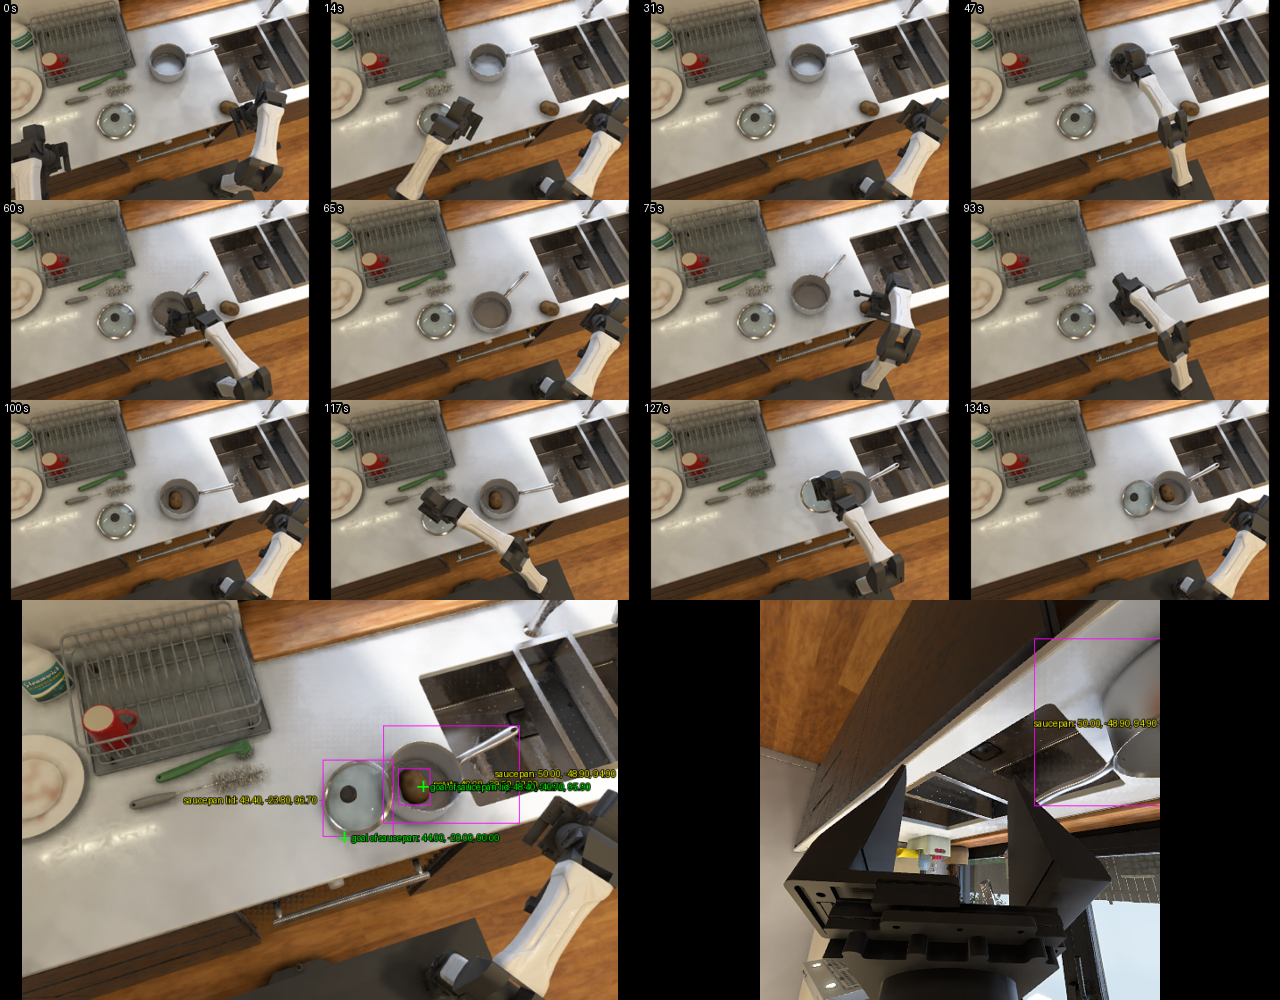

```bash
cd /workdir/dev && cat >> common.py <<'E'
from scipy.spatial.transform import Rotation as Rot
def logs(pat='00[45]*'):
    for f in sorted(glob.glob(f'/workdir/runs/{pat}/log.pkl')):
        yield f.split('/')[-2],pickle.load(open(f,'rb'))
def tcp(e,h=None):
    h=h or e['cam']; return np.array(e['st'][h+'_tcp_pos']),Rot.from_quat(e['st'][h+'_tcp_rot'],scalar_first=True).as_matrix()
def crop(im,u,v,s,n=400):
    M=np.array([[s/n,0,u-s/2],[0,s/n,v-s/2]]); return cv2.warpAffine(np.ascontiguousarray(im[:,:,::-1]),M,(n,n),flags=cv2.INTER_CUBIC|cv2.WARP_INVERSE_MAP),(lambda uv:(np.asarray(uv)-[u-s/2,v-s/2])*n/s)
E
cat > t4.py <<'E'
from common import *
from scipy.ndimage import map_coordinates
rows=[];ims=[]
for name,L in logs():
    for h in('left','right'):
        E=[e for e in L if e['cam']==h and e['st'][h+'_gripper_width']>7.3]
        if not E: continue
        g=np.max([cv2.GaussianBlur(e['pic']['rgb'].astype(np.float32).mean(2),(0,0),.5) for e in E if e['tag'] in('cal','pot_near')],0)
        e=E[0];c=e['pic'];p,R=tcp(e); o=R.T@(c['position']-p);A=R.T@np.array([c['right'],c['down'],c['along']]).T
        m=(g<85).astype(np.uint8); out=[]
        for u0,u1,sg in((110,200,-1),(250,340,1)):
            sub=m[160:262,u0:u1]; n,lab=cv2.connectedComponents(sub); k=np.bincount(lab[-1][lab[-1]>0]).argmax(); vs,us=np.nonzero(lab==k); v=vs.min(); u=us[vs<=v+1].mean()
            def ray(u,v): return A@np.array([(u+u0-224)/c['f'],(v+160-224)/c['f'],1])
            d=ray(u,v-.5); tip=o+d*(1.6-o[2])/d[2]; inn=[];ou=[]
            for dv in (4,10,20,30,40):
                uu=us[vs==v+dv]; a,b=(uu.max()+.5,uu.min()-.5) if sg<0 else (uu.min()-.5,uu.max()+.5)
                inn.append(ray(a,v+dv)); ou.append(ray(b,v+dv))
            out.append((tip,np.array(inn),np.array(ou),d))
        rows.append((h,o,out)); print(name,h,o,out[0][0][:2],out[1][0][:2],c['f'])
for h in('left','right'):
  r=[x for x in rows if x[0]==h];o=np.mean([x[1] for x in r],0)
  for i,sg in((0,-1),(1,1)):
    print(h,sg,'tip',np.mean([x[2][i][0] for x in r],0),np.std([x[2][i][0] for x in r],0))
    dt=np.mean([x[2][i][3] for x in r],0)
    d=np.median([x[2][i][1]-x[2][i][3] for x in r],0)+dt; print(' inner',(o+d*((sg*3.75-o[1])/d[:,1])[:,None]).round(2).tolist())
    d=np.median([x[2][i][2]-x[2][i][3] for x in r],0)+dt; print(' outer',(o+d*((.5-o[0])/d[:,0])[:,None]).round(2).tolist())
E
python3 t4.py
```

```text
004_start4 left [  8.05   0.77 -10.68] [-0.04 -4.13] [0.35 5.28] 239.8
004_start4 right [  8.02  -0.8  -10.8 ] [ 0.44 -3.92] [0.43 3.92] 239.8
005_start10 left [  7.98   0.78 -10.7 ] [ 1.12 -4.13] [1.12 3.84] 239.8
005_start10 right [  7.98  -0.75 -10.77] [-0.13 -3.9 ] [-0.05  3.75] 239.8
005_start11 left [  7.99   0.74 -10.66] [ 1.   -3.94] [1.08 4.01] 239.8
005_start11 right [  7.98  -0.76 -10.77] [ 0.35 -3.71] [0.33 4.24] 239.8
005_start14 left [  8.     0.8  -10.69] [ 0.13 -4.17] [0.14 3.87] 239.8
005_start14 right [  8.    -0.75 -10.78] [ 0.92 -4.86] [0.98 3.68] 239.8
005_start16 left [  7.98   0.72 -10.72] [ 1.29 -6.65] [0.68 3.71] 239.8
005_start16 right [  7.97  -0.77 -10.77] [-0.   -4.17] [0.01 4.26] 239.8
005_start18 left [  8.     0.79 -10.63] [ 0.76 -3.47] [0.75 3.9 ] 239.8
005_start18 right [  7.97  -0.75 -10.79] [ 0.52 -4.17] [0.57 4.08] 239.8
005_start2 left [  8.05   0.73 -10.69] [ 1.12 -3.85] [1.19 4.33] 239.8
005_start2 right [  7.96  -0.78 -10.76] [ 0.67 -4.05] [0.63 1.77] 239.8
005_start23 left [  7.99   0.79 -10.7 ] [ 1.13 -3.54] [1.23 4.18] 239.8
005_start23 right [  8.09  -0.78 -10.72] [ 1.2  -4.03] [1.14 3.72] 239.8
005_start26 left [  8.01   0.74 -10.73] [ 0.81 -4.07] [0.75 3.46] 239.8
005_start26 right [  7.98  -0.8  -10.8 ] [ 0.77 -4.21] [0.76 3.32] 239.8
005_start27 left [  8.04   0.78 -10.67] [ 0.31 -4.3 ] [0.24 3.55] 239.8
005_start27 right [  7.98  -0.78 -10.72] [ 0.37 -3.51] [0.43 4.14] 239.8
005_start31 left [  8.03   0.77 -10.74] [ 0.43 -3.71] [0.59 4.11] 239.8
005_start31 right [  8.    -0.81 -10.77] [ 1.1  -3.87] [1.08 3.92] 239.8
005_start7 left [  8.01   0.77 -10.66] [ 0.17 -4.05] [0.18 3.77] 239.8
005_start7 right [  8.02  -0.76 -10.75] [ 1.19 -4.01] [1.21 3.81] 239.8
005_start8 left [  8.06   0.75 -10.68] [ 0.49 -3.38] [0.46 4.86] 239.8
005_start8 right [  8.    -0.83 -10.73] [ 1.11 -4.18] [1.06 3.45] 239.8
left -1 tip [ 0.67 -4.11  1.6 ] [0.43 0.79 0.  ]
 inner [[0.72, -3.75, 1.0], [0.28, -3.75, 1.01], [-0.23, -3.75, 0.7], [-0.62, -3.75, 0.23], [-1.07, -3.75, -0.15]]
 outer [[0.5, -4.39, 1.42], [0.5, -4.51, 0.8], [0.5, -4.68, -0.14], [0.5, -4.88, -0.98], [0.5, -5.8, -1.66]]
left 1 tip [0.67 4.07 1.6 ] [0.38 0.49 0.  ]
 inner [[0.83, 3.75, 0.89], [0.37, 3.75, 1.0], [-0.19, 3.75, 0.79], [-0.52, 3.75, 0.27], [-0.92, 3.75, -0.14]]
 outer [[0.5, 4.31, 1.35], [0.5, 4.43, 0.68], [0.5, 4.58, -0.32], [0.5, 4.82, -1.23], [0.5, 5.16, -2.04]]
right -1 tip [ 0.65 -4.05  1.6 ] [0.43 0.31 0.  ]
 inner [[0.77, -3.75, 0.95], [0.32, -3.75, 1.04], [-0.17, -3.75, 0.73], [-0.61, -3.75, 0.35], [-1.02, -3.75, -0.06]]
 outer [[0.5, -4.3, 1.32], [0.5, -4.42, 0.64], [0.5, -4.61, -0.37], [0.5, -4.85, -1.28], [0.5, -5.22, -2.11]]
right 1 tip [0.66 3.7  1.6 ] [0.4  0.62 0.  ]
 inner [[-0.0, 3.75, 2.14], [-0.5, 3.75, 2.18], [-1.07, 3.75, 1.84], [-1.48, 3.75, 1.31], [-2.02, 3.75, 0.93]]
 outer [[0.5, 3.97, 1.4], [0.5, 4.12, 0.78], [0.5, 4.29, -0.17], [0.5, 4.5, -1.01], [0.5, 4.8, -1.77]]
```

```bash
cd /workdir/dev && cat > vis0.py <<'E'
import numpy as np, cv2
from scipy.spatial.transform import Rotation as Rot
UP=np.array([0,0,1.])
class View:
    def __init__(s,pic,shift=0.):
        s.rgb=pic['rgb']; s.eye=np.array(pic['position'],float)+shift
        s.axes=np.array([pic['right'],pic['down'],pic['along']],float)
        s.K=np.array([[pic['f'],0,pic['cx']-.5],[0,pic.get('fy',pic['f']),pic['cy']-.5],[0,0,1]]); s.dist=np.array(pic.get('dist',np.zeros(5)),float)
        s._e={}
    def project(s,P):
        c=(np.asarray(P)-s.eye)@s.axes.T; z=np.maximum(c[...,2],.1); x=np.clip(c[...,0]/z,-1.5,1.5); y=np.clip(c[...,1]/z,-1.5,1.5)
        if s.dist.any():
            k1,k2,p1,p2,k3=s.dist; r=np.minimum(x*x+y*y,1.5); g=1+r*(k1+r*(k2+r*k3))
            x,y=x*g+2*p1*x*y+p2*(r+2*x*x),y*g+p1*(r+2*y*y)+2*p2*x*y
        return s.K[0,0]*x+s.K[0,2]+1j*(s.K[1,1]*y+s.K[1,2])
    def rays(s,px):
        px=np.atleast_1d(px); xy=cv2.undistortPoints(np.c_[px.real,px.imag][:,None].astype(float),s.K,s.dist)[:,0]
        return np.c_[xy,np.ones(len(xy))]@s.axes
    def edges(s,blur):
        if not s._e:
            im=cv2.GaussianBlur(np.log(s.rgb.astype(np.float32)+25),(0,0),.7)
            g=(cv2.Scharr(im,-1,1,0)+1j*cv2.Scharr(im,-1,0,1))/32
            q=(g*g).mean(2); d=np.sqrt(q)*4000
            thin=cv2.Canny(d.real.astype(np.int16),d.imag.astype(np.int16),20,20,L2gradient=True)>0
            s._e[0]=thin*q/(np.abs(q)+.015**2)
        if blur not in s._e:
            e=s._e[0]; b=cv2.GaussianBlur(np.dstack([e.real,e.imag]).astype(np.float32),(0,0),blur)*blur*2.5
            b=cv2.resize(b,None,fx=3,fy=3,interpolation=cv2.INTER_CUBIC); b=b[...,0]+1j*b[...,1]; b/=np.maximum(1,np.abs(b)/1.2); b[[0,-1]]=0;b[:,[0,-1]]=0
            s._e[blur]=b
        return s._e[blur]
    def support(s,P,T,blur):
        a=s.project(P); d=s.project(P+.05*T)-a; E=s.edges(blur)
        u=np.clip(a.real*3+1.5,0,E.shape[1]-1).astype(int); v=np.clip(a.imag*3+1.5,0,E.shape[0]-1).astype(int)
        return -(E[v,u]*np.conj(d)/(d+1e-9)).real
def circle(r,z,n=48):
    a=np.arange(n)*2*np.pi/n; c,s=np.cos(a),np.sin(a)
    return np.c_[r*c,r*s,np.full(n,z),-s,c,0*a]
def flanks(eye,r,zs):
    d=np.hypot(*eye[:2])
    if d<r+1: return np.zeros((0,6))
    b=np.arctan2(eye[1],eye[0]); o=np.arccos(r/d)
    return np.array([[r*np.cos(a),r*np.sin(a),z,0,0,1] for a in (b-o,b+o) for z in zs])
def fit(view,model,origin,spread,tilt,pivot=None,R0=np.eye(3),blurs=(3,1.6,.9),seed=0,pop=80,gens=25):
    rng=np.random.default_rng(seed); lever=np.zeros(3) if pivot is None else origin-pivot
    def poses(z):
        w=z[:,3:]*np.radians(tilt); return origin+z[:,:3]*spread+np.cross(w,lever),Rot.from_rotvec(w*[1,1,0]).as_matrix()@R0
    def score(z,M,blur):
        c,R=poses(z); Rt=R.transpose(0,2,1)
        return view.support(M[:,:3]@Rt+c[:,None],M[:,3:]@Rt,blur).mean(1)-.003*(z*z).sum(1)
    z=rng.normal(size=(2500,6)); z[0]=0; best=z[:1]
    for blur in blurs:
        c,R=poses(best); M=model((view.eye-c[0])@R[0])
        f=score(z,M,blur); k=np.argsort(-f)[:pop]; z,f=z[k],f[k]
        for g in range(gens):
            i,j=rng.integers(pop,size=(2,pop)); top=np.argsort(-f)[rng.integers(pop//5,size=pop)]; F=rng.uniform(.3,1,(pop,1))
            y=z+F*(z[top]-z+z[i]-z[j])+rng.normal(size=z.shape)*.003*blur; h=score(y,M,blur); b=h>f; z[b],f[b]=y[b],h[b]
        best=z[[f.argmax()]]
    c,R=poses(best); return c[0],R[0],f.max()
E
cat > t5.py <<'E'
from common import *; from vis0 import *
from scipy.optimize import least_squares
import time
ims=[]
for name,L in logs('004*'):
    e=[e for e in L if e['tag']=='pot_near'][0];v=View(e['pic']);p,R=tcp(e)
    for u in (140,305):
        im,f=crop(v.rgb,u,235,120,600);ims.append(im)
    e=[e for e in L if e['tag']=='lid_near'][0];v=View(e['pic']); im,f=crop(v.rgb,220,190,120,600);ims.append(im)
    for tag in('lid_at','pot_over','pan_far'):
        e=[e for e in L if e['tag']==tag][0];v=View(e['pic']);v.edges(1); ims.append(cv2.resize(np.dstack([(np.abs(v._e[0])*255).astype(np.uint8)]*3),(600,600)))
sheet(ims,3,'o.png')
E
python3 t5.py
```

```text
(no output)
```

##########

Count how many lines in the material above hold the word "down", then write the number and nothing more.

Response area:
2